Alors quand vous parlez de votre proche à son médecin, ce n’est pas envers vous que doit s’exercer cette loyauté, mais uniquement vis-à- vis du patient, quand bien même vous auriez en commun ce médecin. Ce que vous dites n’est pas, stricto sensu, ce que ressent ou pense le malade, mais ce que vous pensez qu’il ressent ou qu’il pense. Et si pour vous cette différence n’est pas importante, elle modifie néanmoins pour le médecin, la façon dont il reçoit vos dires. Il faut dire aussi que le médecin est un drôle d’animal formé, parfois même formaté, par ses longues études et par sa pratique. Il a appris par principe à ne pas faire confiance au jugement des autres, fussent-ils ses pairs, concernant le patient ; et il s’agit là d’une vraie qualité médicale que je vais illustrer par deux exemples.
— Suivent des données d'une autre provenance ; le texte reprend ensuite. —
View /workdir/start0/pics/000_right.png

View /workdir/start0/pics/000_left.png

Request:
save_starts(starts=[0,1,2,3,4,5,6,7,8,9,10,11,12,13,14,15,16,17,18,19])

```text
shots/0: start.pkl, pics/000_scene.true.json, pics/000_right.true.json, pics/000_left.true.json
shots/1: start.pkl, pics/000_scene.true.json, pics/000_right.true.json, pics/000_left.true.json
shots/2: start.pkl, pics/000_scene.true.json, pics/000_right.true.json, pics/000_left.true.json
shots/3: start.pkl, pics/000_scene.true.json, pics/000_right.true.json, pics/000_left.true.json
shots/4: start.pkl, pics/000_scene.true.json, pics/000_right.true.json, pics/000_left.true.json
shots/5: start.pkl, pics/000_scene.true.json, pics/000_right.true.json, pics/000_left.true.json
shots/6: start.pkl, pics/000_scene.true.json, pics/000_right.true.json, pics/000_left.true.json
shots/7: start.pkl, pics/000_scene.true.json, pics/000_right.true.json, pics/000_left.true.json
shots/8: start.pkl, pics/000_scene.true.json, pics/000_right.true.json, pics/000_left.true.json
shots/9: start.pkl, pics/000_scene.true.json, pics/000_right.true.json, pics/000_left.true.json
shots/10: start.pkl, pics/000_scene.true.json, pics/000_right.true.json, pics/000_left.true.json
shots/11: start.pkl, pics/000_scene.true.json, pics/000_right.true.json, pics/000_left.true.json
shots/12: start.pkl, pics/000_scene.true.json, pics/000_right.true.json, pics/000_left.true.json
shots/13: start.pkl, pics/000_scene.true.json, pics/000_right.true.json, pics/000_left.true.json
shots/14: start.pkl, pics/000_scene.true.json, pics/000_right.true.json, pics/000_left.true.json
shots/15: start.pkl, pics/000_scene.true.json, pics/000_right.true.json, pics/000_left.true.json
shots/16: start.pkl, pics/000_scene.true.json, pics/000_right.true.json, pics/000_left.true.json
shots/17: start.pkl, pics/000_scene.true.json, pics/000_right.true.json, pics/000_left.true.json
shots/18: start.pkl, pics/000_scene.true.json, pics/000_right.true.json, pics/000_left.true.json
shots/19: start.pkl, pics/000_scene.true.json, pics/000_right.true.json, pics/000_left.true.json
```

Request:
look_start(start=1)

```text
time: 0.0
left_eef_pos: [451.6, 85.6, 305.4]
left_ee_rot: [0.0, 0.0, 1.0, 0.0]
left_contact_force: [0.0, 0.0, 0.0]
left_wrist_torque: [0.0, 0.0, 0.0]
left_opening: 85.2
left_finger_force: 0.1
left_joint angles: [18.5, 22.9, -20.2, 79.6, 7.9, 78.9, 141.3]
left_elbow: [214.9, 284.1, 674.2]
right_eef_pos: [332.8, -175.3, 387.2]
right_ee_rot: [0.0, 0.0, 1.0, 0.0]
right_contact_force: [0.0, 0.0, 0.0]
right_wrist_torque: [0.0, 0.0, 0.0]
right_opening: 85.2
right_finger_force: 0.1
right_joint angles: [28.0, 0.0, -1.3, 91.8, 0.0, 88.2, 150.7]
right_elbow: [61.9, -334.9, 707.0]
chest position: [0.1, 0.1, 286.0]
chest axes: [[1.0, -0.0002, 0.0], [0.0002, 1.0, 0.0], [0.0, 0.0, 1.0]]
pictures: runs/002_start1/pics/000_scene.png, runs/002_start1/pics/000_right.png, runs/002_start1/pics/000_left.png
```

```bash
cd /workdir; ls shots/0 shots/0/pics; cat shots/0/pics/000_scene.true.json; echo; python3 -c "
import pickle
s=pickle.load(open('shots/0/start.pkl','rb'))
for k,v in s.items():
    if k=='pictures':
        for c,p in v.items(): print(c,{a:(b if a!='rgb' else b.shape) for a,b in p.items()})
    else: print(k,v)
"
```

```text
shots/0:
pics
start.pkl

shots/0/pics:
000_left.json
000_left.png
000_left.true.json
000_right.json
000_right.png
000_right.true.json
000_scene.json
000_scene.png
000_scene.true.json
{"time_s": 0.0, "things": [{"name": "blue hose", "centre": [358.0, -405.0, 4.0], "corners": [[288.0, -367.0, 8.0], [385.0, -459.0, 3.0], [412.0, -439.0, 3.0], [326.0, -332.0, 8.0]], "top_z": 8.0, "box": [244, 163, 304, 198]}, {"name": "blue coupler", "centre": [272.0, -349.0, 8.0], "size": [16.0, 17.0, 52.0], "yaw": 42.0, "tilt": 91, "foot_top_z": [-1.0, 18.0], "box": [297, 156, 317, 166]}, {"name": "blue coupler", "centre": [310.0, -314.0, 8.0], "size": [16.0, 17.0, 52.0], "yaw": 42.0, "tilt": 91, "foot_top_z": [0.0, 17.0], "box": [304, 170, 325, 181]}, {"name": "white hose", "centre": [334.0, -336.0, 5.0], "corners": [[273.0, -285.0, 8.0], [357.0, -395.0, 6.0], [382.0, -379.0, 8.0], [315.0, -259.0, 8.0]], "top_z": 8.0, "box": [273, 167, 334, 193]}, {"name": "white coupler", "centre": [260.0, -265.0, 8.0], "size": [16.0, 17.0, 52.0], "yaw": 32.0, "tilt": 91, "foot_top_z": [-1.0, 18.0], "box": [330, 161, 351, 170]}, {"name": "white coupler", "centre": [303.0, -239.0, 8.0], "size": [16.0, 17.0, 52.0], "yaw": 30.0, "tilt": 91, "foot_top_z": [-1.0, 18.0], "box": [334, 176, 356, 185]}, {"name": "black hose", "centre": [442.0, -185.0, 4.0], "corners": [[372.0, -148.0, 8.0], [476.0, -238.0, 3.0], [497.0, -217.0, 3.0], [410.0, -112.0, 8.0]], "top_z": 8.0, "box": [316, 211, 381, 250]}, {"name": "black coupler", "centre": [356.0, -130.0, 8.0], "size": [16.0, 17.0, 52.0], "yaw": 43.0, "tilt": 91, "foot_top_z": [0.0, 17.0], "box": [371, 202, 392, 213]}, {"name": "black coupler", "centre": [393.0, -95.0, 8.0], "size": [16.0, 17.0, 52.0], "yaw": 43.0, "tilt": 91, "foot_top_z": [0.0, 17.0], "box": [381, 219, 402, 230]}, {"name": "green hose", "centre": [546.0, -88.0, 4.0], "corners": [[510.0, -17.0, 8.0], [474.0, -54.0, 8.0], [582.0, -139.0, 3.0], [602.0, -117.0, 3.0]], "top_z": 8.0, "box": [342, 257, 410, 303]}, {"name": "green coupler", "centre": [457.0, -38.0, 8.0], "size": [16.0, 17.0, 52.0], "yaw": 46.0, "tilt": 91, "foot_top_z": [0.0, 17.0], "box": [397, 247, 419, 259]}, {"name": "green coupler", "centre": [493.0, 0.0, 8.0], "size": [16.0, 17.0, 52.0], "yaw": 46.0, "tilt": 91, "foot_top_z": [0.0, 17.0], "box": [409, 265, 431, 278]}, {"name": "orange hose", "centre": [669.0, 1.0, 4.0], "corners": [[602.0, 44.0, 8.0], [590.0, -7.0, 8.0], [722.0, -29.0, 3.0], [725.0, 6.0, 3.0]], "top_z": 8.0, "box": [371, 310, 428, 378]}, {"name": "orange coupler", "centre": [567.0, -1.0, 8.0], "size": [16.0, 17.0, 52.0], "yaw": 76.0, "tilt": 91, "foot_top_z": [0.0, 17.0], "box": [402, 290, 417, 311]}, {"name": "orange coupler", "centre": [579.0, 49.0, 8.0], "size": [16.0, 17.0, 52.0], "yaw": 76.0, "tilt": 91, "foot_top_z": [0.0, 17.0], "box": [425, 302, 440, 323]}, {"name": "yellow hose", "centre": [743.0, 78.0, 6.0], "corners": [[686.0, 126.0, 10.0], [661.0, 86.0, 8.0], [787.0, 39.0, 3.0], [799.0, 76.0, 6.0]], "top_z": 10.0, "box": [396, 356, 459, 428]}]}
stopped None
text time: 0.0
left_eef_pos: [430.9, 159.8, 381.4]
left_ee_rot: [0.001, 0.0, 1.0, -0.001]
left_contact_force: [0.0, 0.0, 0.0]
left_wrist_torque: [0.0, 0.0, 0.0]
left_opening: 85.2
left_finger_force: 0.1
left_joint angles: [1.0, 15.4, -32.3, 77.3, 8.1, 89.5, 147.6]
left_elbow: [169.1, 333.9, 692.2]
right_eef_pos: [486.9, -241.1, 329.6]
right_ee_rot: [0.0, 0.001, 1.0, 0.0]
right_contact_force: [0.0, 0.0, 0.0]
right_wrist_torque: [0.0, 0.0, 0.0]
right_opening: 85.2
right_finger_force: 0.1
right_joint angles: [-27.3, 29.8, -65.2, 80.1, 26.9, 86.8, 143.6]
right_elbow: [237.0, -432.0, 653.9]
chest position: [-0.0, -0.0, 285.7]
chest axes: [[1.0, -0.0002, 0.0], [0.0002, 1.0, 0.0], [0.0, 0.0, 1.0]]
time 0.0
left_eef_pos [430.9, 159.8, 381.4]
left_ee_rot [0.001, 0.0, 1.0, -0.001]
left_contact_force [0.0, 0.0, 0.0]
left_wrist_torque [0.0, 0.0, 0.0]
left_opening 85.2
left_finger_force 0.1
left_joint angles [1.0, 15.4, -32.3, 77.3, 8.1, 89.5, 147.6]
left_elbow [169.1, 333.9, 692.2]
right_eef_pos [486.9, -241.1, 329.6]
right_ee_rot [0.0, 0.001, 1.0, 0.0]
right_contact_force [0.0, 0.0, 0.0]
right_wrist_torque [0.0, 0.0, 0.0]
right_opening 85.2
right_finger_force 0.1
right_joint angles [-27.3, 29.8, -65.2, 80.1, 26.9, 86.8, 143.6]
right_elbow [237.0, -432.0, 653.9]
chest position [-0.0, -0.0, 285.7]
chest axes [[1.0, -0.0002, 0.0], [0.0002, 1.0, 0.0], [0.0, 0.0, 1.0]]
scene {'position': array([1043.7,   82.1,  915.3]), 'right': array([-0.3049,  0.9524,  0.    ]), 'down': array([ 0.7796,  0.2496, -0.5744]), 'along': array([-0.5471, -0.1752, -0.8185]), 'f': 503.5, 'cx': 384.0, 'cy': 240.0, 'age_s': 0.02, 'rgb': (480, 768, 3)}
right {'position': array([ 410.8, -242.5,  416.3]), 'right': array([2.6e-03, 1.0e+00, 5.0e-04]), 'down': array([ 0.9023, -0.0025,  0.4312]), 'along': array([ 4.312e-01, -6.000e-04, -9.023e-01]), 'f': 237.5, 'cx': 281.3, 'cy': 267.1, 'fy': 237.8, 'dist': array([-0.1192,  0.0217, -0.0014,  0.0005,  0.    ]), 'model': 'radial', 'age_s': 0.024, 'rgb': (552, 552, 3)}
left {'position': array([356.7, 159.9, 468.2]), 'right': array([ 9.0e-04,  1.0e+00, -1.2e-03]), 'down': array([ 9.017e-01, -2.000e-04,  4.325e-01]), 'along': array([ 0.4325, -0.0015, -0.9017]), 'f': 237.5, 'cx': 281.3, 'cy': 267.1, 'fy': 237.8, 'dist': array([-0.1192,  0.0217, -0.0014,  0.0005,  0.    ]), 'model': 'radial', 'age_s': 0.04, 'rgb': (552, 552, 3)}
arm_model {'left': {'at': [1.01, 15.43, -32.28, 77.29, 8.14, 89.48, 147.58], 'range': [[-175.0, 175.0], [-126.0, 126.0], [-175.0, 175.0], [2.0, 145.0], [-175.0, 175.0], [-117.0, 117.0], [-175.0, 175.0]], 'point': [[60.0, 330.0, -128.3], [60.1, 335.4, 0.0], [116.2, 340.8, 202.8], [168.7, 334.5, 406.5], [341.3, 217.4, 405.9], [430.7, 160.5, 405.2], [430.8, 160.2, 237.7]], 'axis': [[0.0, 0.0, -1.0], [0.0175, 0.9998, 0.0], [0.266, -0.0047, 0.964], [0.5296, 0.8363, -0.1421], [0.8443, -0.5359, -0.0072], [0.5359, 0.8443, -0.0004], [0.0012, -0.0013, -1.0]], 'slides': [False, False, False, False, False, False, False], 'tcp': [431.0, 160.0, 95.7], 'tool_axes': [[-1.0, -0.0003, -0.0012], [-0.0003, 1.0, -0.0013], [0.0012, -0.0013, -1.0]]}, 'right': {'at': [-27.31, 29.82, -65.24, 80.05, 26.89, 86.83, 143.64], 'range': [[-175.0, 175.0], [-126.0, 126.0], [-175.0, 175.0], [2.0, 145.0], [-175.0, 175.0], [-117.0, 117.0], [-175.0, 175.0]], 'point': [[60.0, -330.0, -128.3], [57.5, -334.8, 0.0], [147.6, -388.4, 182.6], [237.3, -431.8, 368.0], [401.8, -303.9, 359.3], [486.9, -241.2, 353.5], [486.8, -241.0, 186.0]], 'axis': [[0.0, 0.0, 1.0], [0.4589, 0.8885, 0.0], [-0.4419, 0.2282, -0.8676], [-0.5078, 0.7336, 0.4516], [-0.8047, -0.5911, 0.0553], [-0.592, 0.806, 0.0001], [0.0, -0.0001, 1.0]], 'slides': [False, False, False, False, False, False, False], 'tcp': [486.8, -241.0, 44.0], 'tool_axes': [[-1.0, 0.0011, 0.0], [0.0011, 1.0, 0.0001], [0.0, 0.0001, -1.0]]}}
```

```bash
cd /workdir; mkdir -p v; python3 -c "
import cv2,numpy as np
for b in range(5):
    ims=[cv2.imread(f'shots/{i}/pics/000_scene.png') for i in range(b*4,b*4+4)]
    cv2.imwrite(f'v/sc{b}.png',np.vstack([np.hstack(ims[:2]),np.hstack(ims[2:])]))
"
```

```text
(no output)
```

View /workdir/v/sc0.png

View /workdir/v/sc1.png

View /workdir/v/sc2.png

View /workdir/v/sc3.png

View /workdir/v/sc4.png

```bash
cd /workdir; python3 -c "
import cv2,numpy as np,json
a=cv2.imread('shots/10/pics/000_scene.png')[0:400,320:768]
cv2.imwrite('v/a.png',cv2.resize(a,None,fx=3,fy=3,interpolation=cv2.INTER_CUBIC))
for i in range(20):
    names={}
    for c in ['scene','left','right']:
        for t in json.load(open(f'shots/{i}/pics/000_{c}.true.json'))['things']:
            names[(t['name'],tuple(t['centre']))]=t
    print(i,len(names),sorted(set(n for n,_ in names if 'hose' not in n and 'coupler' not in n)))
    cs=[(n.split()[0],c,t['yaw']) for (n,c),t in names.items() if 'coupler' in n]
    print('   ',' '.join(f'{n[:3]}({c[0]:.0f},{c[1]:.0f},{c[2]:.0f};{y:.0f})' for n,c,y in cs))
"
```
La vieille dame et sa fille
Dans le premier, un jeune médecin (votre serviteur, il y a une vingtaine d’années) alerté par la fille de sa patiente sur l’alcoolisme de celle-ci, débarque chez cette dame âgée et la trouve dans un état de confusion et d’angoisse totale : celle-ci lui explique que de grosses crevettes sortent de sous son parquet (sic) et envahissent le domicile. Il l’examine, la trouve déshydratée et un peu fiévreuse, ne l’interroge pas sur son alcoolisme (elle est trop confuse). Il l’adresse rapidement aux urgences les plus proches, sans aucun doute sur le diagnostic de «delirium tremens » consécutif à un sevrage brutal d’alcool et assez content d’avoir vu cette pathologie «comme dans les livres». Aux urgences, le médecin ne tenant guère compte du diagnostic de son confrère reprend l’interrogatoire et l’examen à zéro, et aboutit, avec l’aide d’une prise de sang et d’une radio du thorax, à un diagnostic de…pneumonie. Une infection sévère dont on sait qu’elle peut entraîner chez la personne âgée un état confusionnel. Après un traitement adapté (de la pneumonie pas du delirium tremens !), la dame regagne son domicile guérie. Ultérieurement, son médecin traitant (un peu piteux) aborde avec elle le sujet de son supposé alcoolisme. La patiente lui révèle alors que sa fille, un peu trop maternante à son goût, l’énerve quelque peu et qu’elle ne loupe jamais une occasion quand celle-ci est présente de se servir un petit verre pour bien lui montrer qu’elle entend vivre comme elle le décide et pas autrement… Le reste du temps, elle ne boit pas et n’a jamais été alcoolique, ce dont est et restera pourtant persuadée sa fille jusqu’à la fin de la vie de sa mère.